Bien joué ! sommes-nous tentés de nous écrier, en bons joueurs, à l’intention de Macky Sall. Qui plus est, c’est bougrement machiavélique de sa part, même si cette pratique dénote, tout à la fois, une injustice certaine, une iniquité certaine et une immoralité certaine doublée notoirement d’un manque d’éthique.

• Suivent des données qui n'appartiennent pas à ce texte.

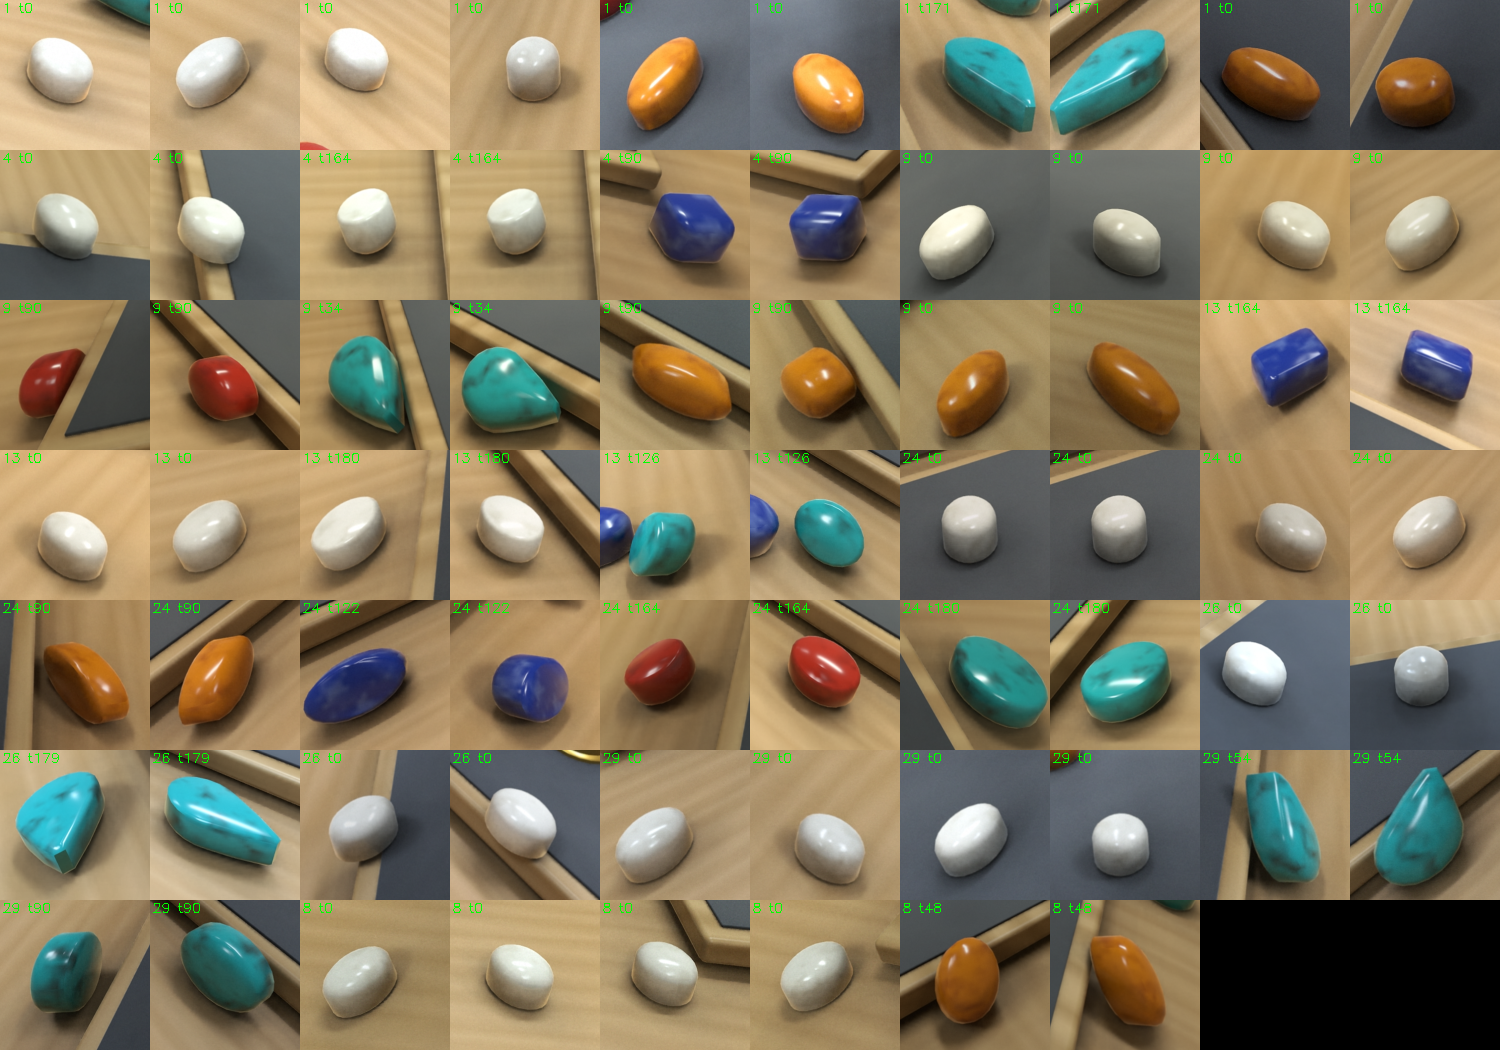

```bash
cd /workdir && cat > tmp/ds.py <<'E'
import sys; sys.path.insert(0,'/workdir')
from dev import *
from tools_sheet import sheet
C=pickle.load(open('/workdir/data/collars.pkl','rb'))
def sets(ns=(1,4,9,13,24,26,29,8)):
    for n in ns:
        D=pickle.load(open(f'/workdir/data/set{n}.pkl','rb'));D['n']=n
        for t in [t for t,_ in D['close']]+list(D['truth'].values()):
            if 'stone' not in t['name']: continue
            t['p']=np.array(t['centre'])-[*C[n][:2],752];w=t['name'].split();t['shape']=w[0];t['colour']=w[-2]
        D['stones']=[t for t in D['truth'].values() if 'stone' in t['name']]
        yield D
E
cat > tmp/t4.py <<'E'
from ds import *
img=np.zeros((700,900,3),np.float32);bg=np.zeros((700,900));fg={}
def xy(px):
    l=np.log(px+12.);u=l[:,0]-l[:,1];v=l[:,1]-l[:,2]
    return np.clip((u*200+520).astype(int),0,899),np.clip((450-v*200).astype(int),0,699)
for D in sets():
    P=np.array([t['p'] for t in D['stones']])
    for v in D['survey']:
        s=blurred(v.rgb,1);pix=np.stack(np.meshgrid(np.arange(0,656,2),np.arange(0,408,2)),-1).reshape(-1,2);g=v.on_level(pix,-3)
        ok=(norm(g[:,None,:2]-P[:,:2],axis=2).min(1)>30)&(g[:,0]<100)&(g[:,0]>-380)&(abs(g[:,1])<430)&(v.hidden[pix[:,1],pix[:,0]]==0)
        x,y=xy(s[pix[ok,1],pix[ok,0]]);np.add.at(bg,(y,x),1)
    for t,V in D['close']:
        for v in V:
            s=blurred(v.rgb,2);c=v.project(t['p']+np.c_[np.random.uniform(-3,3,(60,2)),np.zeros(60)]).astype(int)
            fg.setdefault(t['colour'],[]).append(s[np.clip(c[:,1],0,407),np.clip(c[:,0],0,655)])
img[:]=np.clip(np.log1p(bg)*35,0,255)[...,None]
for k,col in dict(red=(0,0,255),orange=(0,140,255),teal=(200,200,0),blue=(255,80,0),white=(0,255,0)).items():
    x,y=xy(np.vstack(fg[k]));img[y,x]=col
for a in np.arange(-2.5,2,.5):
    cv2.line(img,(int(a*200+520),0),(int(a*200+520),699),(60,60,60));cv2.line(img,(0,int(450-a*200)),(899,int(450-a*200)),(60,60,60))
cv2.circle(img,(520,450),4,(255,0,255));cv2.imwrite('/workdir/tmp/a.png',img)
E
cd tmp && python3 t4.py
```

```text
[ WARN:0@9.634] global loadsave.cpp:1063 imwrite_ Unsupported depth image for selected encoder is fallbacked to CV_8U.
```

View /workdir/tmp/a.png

D’ailleurs, Macky Sall est-il jamais doué en matière d’éthique ? Ainsi, donc, le génie politique que l’on prête bien volontiers à Macky Sall a-t-il encore parlé ; et ce, avec une éloquence inégalée.

Mieux, ou pire, c’est selon, Macky Sall ne se contente pas en l’occurrence de déclarer la guerre à ses opposants : il leur fait la guerre. Et il le fait sans arborer la moindre tenue de camouflage. Il va sans dire que Macky Sall livre bataille à l’opposition, précisément parce qu’il a peur de perdre le pouvoir.

En l’espèce, sa peur s’avère stimulante, tandis qu’en face l’opposition apparait plutôt comme littéralement tenaillée par une peur paralysante.

Alors, face à cela, plus que jamais, une alternative s’impose : se résigner, ou bien tout défaire, pour tout refaire.